Having heard these works before the thing that sticks out in my mind most is the superb recording job done by the people at Classic Sound Ltd. This is a live recording but one can’t hear that to be the case. If you have multi channel 5.1 it will sound even better as these works from Scriabin are large grandeur pieces lend themselves to multi channel systems. This CD is nicely conducted by Valery Gergiev and would be a good choice if one wishes to have this in your collection.
December 27, 2015
RPO SP 050
As an encore to their two volume Hollywood Block Buster CD (RPO SP034) the Royal Philharmonic Orchestra plays some of the newer releases including some favorite composers of mine Williams and Desplat. The overall sound of this CD is on the easy listening side with tracks such as Lincoln leading the way. Written as much as a tribute to Copland as Lincoln the stirring music brings out the USA in the best who listen to the piece.

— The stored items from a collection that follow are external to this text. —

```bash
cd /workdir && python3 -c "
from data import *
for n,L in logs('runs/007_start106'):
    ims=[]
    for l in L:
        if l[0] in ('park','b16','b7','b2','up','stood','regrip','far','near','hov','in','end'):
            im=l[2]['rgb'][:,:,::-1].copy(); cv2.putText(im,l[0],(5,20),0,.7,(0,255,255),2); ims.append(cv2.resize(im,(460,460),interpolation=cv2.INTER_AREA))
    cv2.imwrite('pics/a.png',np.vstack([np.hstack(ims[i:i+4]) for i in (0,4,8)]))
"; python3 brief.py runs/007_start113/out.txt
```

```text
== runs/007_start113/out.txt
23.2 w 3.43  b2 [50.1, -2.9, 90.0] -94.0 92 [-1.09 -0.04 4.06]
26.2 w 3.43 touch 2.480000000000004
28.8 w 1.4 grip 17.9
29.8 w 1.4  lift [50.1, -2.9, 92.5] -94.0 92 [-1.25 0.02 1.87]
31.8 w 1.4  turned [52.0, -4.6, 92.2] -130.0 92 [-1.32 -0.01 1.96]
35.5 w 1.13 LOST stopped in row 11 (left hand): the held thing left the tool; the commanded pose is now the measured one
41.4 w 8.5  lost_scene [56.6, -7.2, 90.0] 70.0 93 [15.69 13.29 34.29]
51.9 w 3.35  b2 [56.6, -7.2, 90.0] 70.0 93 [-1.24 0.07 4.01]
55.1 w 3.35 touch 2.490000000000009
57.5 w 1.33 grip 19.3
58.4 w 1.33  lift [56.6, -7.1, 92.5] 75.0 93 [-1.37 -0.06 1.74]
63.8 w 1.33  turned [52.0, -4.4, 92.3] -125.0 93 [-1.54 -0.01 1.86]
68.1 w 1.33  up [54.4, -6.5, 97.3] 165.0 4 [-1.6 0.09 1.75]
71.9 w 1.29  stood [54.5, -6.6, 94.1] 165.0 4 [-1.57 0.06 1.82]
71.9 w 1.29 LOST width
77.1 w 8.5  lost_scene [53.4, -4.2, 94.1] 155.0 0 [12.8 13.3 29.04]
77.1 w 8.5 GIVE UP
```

Other John Williams compositions include The Book Thief, a very delicate, melancholy, theme that features the piano with counterpoint being provided by the harp. Another winner to the long list of successful film themes. War Horse is a third again quite melancholy but with one of those wonderful themes that you’ll be humming when you leave the theater. Along with the theme is harmony that Williams knows how to write so well. Dario Marianelli a very successful film composer of over 50 films is an Oscar winner for Atonement as well as a nominee for the picture Anna Karenina presented on this CD. It is a wonderful carousel dance number that reminds you of the finest balls from the kingdoms of the world. The King’s Speech, a Alexandre Desplat nominee, begins like many of his themes with a piano that is bouncy and full of vigor. That eventually changes into a funeral like theme. Having seen this film I can tell you that Desplat, who has done 100 films, writes for the situation on the screen nicely. The main theme from Skyfall, written by Adele is performed without lyrics although as is many times the case the Bond themes become pop hits. The Oscar nominated Thomas Newman score is something else that one may want to explore.
How To Train Your Dragon 2 is not a film I would normally see so this opening to the Blockbuster CD was quite a surprise to me with the toe tapping violin and ethnic instruments and choir. This is one track that isn’t laid back but bright, well orchestrated. It reminds me of a scherzo or two I’ve heard in my day. What modern day compilation would not be complete without a selection from The Hobbit and this one is no exception with its battle style music and ethnic instruments. A hats off go to Bradley and Williams. Also included is the main theme to the film Inception, written by Hans Zimmer, Not to my liking at all the colorless lifeless theme is typical of many films of today.
I like this CD for a number of reasons. The material selection, orchestra arranging, a superior sound quality, and most of all the playing of the Royal Philharmonic Orchestra who are becoming the premier pops orchestra in the world today. I’m not into doing the star rating system as some reviewers do but if I made an exception I would give this one the highest possible rating.